Earlier this month, in a piece called “A Rock Star’s Fengqiao Experience,” we looked at the recent arrest of celebrity Chen Yufan (陈羽凡) and how this affair, apparently unlinked to the politics of Xi Jinping’s so-called “New Era,” is in fact disturbingly reflective of it. We can link the Mao-era “mass line” notion of the “Fengqiao experience,” which Xi Jinping has revived over the past five years, to new and intrusive forms of social management. But these trends in social management also pre-date the Xi era.
One of the key terms relevant to this “social management system,” or shehui guanli zhidu (社会管理制度), is the notion of a “gridded community management system,” or wanggehua guanli tixi (网格化管理体系). But where does this idea of “grid management,” wanggehua guanli (网格化管理), come from?
In fact, “grid management” first appeared in Shanghai in 2004. The following is a report from the official Xinhua News Agency, shared at the News Center at Sina.com, at the time one of China’s leading news portals.
Does that name sound familiar?
Chen’s fall from grace in the Shanghai pension scandal in 2006, less than two years after the above news story, was one of the most prominent corruption cases of the Hu Jintao era. In April 2008, Chen was handed an 18-year prison sentence for bribery, abuse of power and financial fraud for his alleged connection to the scandal. As a member of the Politburo, he was at the time the highest-level official to be toppled in more than a decade.
The “gridding” (网格化) of the communal space of the city requires unified city management and digital platforms, and involves the clear gridding of the city management zone into units within a comprehensive network. By strengthening the act of patrolling — including the mobilisation of community groups like those mentioned in our article on celebrity Chen Yufan — the government is able to proactively identify and handle any problems that might emerge. Consider: This was happening in Shanghai three years before the launch of the iPhone, and at least five years before the widespread availability of smartphones made mass data potentially available to governments. Combine this “visionary thinking” with the power of data, and it’s not difficult to imagine its implications in Xi Jinping’s so-called “New Era” a decade later.
Once we know what to look for, a simple Google search can tell us a lot about this method of social management, and offer up visualisations providing a clear idea of how local governments in China are putting the idea into practice:
Here, for example, is a page from Tibet Daily, the official Party mouthpiece of the Tibet Autonomous Region (TAR), dated November 3, 2014. It looks at the implementation of “gridded management” down to the district level as part of a comprehensive rollout of the approach, clearly by this point dated back over two years.

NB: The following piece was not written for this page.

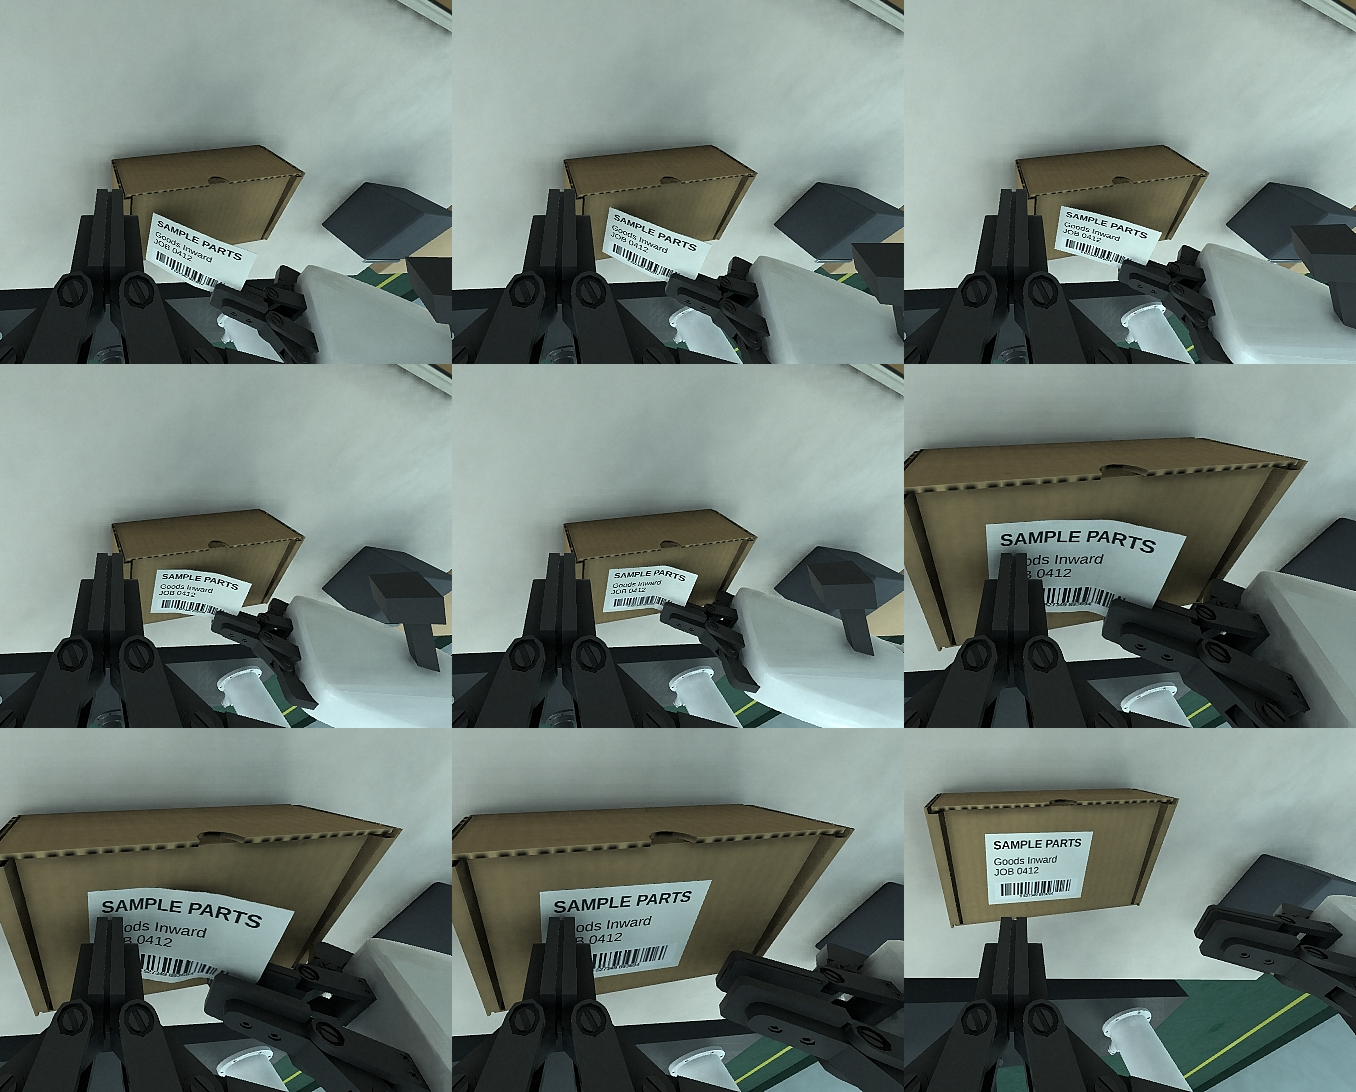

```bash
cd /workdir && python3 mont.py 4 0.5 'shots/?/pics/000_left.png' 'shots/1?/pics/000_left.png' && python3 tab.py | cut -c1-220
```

To offer a further example, there is the story CMP reported last month about how Zhou Chen (周辰), a journalist at Caixin, had revealed in a tell-all account on the media’s website that she had been intimidated by local police in the city of Quanzhou, in coastal Fujian province, as she attempted to report on a chemical spill at a local oil port.According to Zhou’s account, she went to bed early on November 11 after filing her news report. She was in bed when she heard the sound of a keycard opening the door of her hotel room. Four men wearing police uniforms entered her room and asked to see her identification. They claimed to be conducting searches for prostitutes. One officer, said Zhou, told his deputies to search the toilet and balcony. They never produced their own identification. After the men left, the hotel service desk apologised to Zhou, saying police had demanded a copy of her keycard.When you understand China’s grid management system and how it operates, you can understand how this female journalist carrying out her professional obligation to conduct what in China we call “supervision by public opinion” (舆论监督), or monitoring through media coverage, would come under the shadow of the “grid” wherever she decided to stay in the course of reporting the story of the chemical spill. And under such as system, those personnel operating the grid management would be compelled to act.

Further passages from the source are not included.